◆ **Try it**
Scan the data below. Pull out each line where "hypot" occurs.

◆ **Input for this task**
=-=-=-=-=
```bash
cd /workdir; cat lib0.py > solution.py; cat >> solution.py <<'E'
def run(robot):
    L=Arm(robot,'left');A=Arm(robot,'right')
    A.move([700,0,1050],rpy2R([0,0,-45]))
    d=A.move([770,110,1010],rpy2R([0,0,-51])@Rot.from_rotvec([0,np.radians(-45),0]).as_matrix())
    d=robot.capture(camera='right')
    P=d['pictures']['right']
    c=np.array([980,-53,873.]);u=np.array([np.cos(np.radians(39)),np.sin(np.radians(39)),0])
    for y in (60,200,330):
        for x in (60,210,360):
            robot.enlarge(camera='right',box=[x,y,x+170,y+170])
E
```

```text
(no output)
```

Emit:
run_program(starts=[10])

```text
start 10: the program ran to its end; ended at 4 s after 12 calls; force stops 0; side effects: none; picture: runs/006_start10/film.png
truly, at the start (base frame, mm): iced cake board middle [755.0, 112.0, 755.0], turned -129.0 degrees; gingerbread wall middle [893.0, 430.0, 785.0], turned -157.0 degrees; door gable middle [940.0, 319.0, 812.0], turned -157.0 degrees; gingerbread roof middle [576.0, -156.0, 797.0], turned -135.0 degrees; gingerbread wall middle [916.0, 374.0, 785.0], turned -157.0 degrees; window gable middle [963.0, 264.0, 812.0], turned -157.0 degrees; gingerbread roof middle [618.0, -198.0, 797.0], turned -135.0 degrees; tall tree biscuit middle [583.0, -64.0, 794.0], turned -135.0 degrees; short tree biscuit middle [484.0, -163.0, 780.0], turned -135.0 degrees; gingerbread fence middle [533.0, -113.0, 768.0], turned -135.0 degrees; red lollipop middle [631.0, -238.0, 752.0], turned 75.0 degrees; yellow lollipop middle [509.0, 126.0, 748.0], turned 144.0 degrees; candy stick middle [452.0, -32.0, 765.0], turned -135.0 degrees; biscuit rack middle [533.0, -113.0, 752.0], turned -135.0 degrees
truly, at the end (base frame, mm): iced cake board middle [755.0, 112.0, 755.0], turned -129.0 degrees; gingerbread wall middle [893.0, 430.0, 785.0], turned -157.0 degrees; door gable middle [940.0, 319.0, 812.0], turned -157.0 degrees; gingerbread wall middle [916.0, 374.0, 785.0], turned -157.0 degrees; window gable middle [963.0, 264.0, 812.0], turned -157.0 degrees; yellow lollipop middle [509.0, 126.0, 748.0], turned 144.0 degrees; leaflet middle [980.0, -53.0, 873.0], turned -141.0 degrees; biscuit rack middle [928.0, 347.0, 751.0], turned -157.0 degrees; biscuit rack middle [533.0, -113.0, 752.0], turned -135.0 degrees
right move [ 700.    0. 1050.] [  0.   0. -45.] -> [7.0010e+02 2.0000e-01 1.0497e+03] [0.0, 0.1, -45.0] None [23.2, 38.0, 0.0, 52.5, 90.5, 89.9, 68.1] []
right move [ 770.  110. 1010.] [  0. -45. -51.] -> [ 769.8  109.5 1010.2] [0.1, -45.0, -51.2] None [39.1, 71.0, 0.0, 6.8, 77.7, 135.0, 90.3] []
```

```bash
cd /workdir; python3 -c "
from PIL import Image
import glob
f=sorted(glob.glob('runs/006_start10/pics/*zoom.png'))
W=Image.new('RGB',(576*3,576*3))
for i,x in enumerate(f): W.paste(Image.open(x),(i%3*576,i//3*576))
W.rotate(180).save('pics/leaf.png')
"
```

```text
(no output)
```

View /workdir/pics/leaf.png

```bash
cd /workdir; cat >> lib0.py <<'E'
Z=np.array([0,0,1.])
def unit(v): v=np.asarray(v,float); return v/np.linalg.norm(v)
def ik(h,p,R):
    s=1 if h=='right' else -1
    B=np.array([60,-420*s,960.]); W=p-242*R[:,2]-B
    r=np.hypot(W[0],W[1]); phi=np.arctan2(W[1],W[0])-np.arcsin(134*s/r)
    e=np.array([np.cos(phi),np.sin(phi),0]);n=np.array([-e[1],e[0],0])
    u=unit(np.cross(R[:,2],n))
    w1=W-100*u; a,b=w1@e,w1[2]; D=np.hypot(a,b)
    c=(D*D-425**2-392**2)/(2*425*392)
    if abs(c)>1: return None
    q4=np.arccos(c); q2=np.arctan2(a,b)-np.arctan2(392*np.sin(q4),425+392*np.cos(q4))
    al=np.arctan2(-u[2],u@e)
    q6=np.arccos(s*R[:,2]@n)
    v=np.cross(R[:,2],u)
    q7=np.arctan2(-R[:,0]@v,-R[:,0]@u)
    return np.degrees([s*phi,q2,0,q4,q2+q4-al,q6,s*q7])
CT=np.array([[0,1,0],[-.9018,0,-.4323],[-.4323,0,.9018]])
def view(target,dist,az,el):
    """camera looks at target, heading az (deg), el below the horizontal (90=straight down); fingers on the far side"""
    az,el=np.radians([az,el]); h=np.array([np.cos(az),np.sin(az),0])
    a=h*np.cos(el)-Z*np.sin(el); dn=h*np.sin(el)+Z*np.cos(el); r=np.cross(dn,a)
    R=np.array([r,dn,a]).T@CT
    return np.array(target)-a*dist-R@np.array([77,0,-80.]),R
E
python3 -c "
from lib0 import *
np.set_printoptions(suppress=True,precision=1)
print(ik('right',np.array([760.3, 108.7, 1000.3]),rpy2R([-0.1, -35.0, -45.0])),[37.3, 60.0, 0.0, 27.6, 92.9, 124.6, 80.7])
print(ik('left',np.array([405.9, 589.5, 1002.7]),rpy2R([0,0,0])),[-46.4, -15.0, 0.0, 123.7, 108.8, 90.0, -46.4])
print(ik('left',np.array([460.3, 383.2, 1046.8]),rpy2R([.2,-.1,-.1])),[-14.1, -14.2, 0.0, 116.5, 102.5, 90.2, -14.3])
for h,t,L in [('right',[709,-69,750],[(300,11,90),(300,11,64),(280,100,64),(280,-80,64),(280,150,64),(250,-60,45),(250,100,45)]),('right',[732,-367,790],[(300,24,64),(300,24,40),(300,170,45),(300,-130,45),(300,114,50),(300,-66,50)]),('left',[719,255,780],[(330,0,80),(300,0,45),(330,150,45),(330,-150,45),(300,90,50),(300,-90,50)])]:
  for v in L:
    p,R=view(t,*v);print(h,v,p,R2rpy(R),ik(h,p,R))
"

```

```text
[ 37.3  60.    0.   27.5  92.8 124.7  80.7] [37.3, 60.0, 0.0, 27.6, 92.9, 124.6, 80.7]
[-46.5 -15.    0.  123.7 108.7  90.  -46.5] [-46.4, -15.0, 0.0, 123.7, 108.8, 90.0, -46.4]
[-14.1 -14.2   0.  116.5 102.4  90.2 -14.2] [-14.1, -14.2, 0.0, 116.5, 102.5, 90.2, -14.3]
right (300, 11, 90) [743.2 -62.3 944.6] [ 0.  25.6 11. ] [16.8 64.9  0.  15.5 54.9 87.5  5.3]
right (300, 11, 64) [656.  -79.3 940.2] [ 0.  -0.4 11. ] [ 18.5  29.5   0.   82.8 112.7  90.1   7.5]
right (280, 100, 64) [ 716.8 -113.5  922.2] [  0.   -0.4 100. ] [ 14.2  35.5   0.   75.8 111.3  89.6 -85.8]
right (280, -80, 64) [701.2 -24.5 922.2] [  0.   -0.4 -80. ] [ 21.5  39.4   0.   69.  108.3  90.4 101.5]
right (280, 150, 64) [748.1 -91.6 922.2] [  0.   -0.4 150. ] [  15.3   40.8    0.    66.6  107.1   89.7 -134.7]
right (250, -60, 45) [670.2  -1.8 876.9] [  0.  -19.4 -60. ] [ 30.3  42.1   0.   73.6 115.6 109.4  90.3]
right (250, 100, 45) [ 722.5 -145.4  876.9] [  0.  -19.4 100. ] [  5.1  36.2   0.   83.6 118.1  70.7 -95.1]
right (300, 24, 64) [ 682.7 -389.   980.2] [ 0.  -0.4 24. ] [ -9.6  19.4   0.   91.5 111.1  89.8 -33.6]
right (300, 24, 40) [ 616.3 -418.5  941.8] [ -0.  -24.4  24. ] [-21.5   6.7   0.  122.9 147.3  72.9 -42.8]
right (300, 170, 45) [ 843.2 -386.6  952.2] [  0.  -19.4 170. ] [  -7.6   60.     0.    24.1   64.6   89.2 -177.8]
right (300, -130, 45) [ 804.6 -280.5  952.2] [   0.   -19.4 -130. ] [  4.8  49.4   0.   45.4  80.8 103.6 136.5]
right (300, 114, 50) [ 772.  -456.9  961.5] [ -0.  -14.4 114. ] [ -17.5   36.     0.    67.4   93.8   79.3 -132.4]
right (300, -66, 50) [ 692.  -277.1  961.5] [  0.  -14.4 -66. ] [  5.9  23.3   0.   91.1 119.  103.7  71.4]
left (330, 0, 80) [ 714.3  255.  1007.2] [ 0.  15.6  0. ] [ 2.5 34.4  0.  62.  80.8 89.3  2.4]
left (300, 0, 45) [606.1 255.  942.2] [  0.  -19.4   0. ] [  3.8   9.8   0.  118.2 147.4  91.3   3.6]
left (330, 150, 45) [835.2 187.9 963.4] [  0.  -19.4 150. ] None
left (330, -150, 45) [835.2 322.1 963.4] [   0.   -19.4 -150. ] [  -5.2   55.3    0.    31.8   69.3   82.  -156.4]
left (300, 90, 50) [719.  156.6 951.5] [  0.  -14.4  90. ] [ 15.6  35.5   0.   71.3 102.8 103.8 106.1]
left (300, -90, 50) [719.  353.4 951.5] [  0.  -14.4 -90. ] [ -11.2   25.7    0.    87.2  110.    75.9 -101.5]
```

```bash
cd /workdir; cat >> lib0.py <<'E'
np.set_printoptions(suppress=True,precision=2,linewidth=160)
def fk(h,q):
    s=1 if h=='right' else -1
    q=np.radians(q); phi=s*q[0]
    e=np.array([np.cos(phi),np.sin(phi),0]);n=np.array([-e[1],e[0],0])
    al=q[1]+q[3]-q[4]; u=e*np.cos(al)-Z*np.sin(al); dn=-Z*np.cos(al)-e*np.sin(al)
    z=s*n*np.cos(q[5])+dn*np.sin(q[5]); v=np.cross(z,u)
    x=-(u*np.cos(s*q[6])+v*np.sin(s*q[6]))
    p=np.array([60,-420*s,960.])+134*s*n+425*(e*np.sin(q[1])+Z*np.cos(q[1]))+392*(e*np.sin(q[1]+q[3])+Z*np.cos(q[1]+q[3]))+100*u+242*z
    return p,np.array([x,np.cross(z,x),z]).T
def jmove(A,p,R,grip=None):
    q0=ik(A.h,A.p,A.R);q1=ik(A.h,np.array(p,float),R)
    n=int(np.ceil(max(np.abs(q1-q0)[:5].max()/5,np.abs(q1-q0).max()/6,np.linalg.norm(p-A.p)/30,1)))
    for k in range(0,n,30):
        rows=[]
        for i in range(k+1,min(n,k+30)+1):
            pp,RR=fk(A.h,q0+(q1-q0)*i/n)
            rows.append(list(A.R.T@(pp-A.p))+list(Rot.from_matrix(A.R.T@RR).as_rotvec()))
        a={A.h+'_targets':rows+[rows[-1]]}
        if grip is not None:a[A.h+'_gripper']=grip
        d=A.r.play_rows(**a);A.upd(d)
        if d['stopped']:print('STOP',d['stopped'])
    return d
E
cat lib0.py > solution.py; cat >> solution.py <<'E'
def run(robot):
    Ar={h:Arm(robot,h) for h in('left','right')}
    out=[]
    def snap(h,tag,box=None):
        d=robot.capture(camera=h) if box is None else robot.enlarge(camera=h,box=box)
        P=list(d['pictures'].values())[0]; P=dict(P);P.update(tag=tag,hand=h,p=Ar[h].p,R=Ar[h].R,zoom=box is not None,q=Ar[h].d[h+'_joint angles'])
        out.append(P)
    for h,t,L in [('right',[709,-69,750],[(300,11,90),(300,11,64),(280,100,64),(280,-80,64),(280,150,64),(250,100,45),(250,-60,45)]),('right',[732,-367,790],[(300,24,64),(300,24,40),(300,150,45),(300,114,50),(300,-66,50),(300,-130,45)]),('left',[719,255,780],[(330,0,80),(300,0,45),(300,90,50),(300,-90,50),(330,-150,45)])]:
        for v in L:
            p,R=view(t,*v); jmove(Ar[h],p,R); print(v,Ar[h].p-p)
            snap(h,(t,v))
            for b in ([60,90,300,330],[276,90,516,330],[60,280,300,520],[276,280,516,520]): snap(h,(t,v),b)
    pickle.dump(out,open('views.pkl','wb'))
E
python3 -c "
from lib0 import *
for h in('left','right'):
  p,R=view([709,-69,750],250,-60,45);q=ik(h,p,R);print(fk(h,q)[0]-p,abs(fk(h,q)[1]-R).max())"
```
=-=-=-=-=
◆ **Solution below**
    r=np.hypot(W[0],W[1]); phi=np.arctan2(W[1],W[0])-np.arcsin(134*s/r)
    w1=W-100*u; a,b=w1@e,w1[2]; D=np.hypot(a,b)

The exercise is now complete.